De multiples outils d'information et de communication censés faciliter le travail des cadres
Aide à la prise de décision, amélioration du suivi client, raccourcissement des délais de livraison, suivi en temps réel de l'avancée des projets, les solutions logicielles font désormais partie intégrante du travail des cadres. Ces nouveaux logiciels sont censés faire gagner du temps aux cadres mais les fonctionnalités de plus en plus élaborées de ces outils contribuent à complexifier l'organisation du travail.
L'impact bénéfique sur la productivité des cadres n'est pas démontré. Au contraire, la dimension chronophage de ces logiciels est très importante.

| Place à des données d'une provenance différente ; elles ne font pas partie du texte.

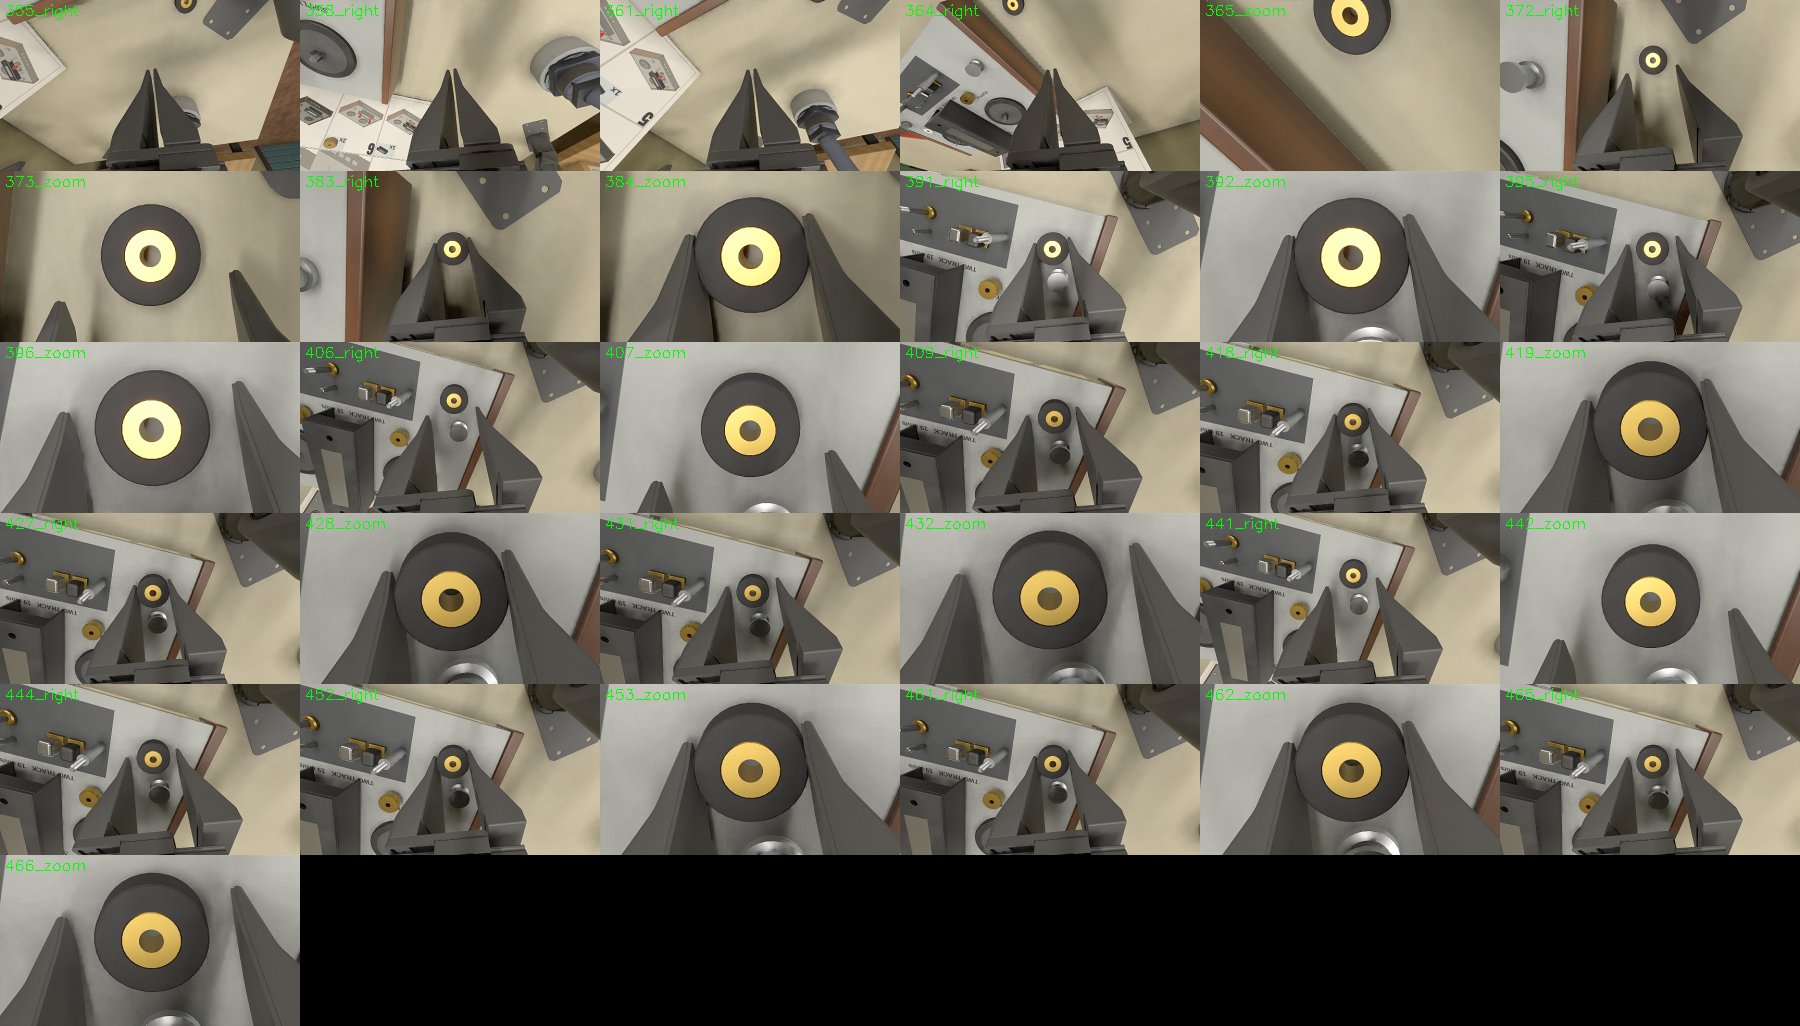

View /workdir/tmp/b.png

Tout d'abord, le temps d'entretien et de dépannage augmente et les dysfonctionnements se multiplient puisque la technique se complexifie. Selon une enquête européenne sur un million d'ordinateurs portables professionnels, 32% du temps d'utilisation est consacré à des « bricolages » et 8% des sessions de travail se terminent par une panne. Enfin, les temps d'apprentissage des logiciels sont de plus en plus conséquents bien que les fonctionnalités ne soient pas toujours toutes utiles.
Les TIC permettent à l'entreprise d'avoir un contrôle en continu du travail des cadres
Grâce au TIC, l'entreprise peut tout savoir du travail d'un salarié en collectant et en analysant en continu toutes sortes d'informations sur son travail (nombre et durée des appels passés, durée nécessaire pour traiter tel type de dossier...). Ceci dans le but d'imposer des grilles d'objectifs sans cesse plus fines.
Stress et TIC, un lien indiscutable
Les TIC contribuent à l'évidence à rationaliser le travail. Mais ce n'est pas tout : elles l'intensifient également et sont donc une source avérée d'anxiété. Elles interdisent aux cadres la moindre erreur au moment de la saisie d'une information : il est très facile de remonter jusqu'à l'auteur de cette erreur qui s'est répercutée dans l'ensemble de la société. Ensuite, elles induisent une surcharge d'informations, parmi lesquelles il faut faire un tri que l'on aurait pu s'éviter. Sans parler du fait qu'elles contribuent à brouiller la frontière entre temps et espace professionnel et personnel en permettant d'être accessible à tout moment.
Avoir accès à un grand nombre de données toujours plus nombreuses et complexes, ne signifie pas qu'on saura les traiter... Ce fonctionnement en urgence permanente n'appelle qu'une seule réponse physique : le stress.